De straal van een atoom wordt beschreven als de afstand van zijn kern tot zijn buitenste elektronen. Hoewel het onmogelijk is om de exacte positie van deze elektronen te weten, kan een zeer nauwe benadering van de straal van een atoom nog steeds worden bepaald door de afstand te meten van zijn kern tot die van een ander atoom waarmee hij is verbonden. In een covalente binding - gevormd door gedeelde elektronen - worden de twee atomen verondersteld dezelfde grootte te hebben en kan de afstand tussen de kernen van de twee atomen in tweeën worden gedeeld om hun straal te vinden. In het geval van ionische bindingen is het ene atoom groter dan het andere en moet de straal van een van de atomen bekend zijn om de straal van het andere te bepalen.
Bepaal welk type binding er bestaat tussen de twee atomen; de straal zal anders worden berekend afhankelijk van of het covalent of ionisch is.
Deel de afstand tussen de atomen door twee als de binding covalent is.
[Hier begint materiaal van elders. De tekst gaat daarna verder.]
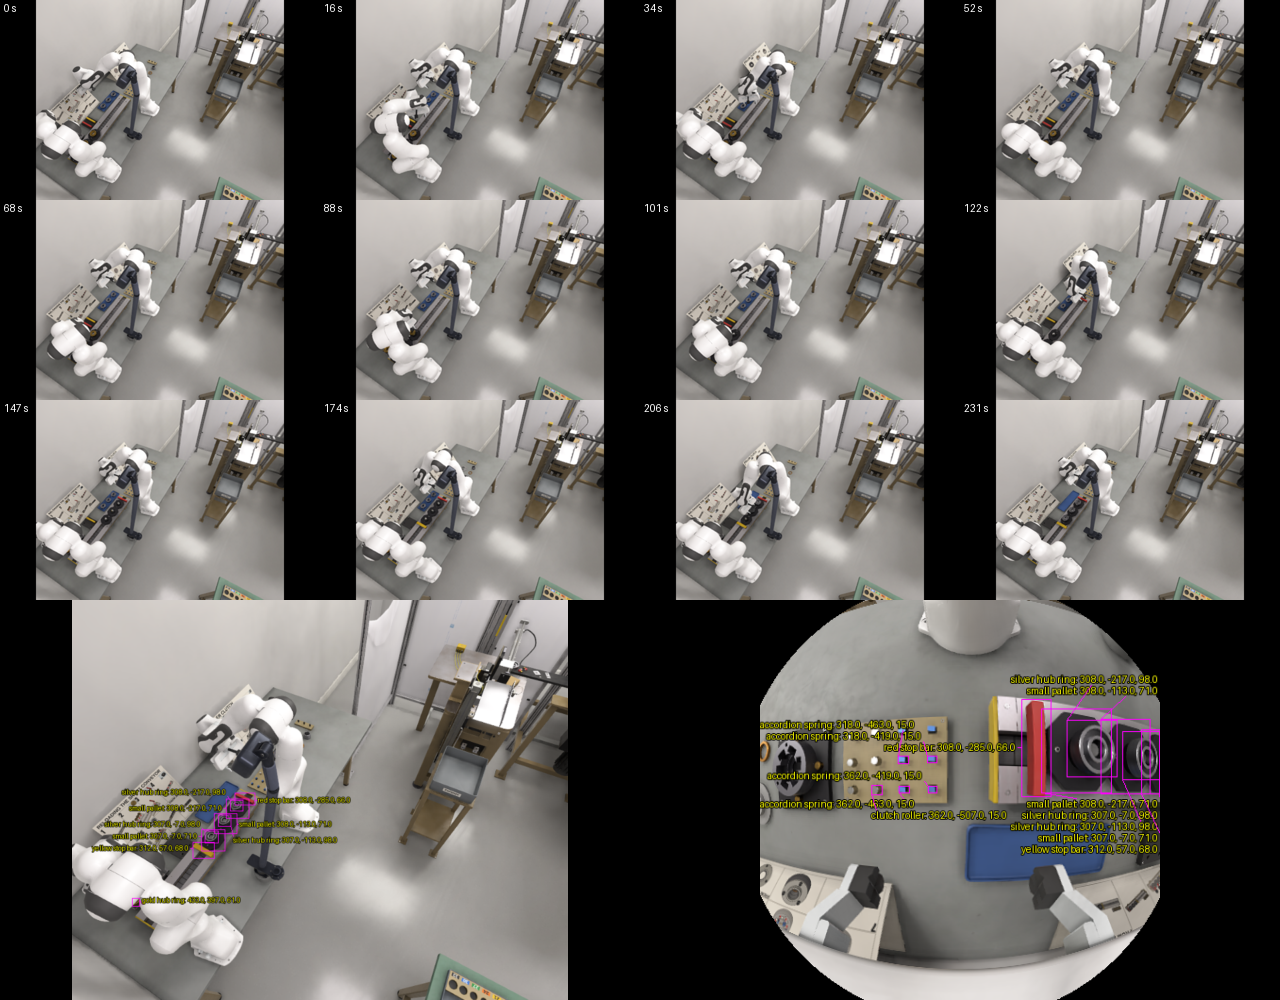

Als u bijvoorbeeld weet dat de afstand tussen de kernen van twee covalent gebonden atomen 100 picometer (pm) is, is de straal van elk afzonderlijk atoom 50 pm.
Trek de straal van een van de atomen af van de totale afstand tussen de kernen als de binding ionisch is. Als de straal van een van de atomen bijvoorbeeld 60 pm is en de afstand tussen de kernen van de twee atomen 160 pm is, is de straal van het andere atoom 100 pm.